Apparently she’s hungry.
For WHAT?
… Canned goods.

Thale was recommended to me last year by Jonas Albrecht, but it hadn’t been released in the US yet. Now it’s available (for free, with very annoying commercial interruptions) on Hulu. I’d urge you to rent it elsewhere, though, as the commercials really interrupted the flow of the film.

I liked Thale quite a lot, as it turns out. It’s not really horror, more… supernatural fantasy with horror elements? It doesn’t have much in the way of traditional horror beats, there’s more of a whimsy to it. (I Say this even though a character gets an automatic rifle shoved through his chest and the opening scene involves a dismembered corpse.)

What we have are two guys, Leo and Elvis, who work for a ‘crime scene cleanup’ business. Elvis is new and doesn’t have the strongest stomach. You get the impression that he’s not been the most reliable person and that he’s trying to get his act together. Leo is more stoic and laid back. Both come across as very likeable, and the actors manage to convey a lot of personality with not much dialogue.

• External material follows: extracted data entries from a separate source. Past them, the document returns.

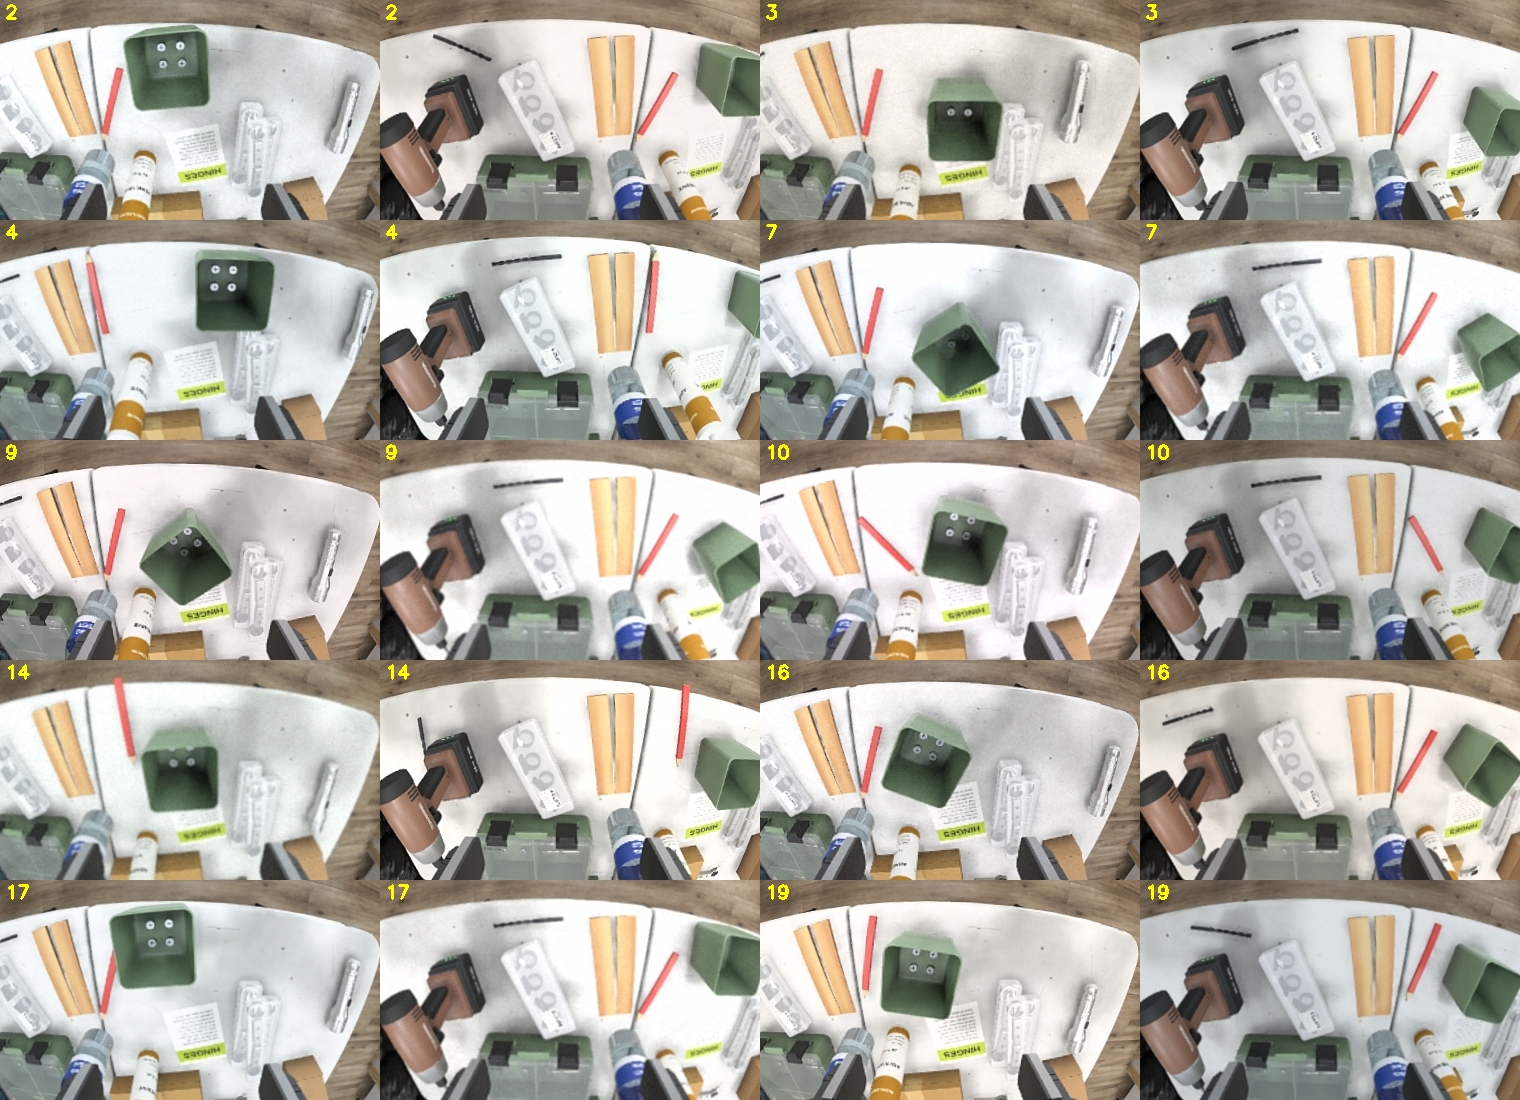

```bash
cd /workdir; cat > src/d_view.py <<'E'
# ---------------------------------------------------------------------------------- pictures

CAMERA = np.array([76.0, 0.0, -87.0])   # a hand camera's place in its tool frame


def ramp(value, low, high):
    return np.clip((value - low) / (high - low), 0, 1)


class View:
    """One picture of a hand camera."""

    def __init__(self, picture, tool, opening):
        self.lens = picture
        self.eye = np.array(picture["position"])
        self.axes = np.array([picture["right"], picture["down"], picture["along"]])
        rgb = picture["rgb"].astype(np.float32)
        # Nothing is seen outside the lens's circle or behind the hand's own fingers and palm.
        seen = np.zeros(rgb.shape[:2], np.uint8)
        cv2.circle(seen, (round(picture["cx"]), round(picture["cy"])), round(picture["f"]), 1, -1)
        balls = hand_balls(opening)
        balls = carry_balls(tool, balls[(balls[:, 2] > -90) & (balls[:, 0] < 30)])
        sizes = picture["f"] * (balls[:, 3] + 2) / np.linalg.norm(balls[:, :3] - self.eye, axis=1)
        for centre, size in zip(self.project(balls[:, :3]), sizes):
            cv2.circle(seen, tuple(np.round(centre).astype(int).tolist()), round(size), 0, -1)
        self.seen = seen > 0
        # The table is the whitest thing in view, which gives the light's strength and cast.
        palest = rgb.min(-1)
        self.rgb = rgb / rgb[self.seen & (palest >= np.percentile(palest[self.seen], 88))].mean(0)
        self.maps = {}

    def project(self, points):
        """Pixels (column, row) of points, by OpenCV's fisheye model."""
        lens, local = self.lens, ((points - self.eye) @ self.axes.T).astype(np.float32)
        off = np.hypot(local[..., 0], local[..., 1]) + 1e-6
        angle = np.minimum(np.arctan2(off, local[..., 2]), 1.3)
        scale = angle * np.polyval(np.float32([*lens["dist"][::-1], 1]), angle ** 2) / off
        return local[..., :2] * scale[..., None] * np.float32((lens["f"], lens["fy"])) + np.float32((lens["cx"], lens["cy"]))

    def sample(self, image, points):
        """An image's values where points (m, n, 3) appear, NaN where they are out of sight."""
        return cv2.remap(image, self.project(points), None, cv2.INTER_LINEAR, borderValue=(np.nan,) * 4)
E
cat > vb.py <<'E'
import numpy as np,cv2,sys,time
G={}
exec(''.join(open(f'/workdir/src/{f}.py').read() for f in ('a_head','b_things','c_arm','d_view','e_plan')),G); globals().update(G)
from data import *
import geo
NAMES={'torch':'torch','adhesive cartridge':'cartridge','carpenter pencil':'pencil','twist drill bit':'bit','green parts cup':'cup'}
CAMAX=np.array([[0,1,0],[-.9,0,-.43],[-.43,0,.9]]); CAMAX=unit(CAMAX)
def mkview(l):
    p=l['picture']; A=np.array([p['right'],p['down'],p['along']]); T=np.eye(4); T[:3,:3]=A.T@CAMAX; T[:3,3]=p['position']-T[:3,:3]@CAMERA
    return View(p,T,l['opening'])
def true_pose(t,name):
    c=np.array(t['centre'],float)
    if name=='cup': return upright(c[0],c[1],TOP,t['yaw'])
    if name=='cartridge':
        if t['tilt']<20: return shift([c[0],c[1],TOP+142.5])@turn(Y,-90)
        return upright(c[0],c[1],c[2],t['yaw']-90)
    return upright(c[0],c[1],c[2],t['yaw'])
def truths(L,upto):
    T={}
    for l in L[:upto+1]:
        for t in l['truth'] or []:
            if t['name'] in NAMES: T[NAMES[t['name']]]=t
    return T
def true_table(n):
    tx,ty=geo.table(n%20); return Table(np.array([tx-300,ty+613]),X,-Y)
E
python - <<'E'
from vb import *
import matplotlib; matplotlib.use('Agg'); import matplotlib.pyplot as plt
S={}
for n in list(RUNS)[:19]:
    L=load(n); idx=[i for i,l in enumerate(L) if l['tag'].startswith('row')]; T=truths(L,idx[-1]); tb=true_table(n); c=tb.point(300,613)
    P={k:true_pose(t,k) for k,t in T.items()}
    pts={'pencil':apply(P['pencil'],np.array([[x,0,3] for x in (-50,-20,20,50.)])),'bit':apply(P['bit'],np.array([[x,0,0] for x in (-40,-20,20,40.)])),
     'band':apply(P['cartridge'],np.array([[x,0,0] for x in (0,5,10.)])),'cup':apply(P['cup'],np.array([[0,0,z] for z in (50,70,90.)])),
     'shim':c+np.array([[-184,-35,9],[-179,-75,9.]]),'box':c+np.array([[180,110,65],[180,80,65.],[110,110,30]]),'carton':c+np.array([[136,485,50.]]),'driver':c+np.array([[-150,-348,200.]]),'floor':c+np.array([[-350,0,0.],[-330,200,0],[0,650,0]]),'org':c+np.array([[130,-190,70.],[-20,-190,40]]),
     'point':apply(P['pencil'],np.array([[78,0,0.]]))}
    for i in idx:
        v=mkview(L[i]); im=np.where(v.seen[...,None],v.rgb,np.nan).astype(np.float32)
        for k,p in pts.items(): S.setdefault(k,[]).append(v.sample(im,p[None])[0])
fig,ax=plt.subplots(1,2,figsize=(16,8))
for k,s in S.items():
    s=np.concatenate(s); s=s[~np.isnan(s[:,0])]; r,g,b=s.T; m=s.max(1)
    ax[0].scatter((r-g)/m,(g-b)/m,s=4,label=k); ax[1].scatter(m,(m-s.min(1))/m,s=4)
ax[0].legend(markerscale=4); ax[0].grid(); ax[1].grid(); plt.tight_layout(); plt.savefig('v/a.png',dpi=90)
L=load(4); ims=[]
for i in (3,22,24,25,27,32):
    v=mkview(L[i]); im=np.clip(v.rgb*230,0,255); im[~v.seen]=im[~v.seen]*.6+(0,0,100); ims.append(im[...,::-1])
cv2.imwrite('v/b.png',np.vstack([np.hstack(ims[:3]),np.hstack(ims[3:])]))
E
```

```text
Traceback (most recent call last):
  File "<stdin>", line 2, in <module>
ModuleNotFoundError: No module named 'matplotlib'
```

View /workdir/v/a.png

They’re called to a job at a rural cabin where the body of an old man has been gnawed on and strewn about by animals. In the process of cleaning up the mess they come across a hidden series of rooms in the basement. In these rooms they find a very strange girl named Thale. A girl who may not be precisely human.

The actress who plays Thale does an amazing job. With no lines whatsoever, she has to use her face and body language to convey meaning and emotion, and she’s more than up to the task. All the actors are above average, especially for a low-budget production like this, but she’s given the difficult task of carrying a huge chunk of story without being able to say a word – and kills it. 

I dunno – it’s weird. It’s a quiet little character film for a lot of it. Yeah, there are fantastical creatures, a government conspiracy and the main characters all have secrets they’re keeping from each other, but that stuff never gets heavy, never really overwhelms the mood. Thinking about it now, it may be a little too light, a little too naïve, and the ending ties things up a little too neatly – but I really enjoyed watching it and was happy to have a ‘horror’ film that didn’t pander to/involve humanity’s baser instincts.

Things I noted as the movie went along:


  • Maybe it’s just me, but if something moves in a tub full of milky fluid while I’m exploring a creepy hidden basement? TIME TO GO HOME.
  • The whole ‘main character moves, revealing creepy thing behind them’ still makes me jump
  • Audio work is really good as well
  • Machine gun through the torso. Yikes.
  • Some of the CGI is a little dodgey, but not as bad as I was expecting.

 So, yeah, a nice little film. Happy to have had the chance to see it.